In Ukraine, Preferred by Nature’s auditors are continuing their valuable work. “This is also a way of fighting the war,” says Leonid Lunachevski, who lives with his family in Kharkiv, near the Russian border.
“Since September, the Russians have mostly attacked Kharkiv with S300 rockets. They use them to take out infrastructure such as electricity and water works. It only happens every second week, but the S300s fall in clusters of six rockets at a time.”
Leonid Lunachevski, a 37-year-old auditor working for Preferred by Nature, has only a short run from his home office to the bomb shelter: a reality that has become part of his everyday life as an auditor in war-torn Ukraine.
While we meet Leonid in Lviv, near the Polish border, his hometown Kharkiv, 1,000 kilometres away, is once again being hit with a barrage of S300 rockets.
“Here in western Ukraine, most people can now live a fairly normal life,” he reflects, while we talk in a cafe in central Lviv.
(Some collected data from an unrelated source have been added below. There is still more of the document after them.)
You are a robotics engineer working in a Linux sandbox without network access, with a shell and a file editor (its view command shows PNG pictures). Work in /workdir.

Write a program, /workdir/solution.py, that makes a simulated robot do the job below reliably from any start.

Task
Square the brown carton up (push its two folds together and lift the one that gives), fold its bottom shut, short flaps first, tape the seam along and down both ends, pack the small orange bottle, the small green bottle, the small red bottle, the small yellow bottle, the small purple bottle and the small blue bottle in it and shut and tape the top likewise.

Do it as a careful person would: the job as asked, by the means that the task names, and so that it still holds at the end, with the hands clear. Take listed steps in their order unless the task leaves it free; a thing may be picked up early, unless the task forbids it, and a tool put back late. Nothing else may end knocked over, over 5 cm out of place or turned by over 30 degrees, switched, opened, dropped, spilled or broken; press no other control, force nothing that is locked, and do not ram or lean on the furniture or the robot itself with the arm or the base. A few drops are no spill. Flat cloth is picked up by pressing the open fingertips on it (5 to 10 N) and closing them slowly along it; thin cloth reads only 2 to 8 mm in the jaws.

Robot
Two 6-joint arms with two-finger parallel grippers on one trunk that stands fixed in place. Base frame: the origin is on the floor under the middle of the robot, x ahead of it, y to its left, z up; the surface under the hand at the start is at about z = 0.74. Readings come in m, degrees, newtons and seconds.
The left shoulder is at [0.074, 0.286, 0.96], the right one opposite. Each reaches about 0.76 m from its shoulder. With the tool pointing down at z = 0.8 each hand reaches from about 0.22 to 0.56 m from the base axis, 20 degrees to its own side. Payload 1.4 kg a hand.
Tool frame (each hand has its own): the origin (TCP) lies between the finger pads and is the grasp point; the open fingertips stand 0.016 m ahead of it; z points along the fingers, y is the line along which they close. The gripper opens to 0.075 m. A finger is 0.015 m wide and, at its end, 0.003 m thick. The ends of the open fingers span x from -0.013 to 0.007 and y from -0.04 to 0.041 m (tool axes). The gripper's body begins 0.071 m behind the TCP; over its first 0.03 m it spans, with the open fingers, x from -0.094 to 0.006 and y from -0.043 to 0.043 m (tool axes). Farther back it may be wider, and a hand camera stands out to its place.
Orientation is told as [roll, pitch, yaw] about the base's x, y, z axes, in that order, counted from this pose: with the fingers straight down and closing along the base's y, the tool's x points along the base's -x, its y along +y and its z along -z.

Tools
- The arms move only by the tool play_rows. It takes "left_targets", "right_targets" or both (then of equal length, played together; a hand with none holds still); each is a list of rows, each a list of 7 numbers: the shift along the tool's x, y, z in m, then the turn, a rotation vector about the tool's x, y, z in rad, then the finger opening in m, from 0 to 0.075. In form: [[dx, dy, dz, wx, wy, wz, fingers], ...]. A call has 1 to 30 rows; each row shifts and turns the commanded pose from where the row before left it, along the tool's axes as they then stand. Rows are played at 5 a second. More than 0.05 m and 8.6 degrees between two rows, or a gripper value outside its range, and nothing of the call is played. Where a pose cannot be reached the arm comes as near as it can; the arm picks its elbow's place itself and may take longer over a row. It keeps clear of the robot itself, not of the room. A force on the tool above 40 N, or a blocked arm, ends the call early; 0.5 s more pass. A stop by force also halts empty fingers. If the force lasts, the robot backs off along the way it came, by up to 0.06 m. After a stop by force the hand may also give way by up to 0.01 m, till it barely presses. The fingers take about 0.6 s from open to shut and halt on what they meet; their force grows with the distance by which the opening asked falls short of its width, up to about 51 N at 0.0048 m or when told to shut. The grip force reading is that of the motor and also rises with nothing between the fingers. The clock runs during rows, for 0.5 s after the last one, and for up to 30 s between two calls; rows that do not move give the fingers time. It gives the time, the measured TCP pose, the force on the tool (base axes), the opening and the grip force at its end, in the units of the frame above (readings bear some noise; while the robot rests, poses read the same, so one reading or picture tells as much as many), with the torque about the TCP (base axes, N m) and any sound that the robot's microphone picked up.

In front of Lviv Town Hall, large posters with the faces of men the same young age as Leonid killed in battle only a few days earlier provide a grave contrast to the quaint cobblestoned streets, bars and tourist shops.
When Russian forces attacked Kharkiv in February 2022, Leonid and his wife Natalia were visiting Kiev, 500 km away, having left their daughter Daria at home with her grandparents.
“We told her to pack all our documents, charge the mobile phones and go to the shelter as fast as possible,” says Leonid Lunachevski.
While many were trying to escape Kharkiv and the advancing Russian tanks, Leonid and his wife had to travel hundreds of kilometres in the opposite direction to get to their daughter.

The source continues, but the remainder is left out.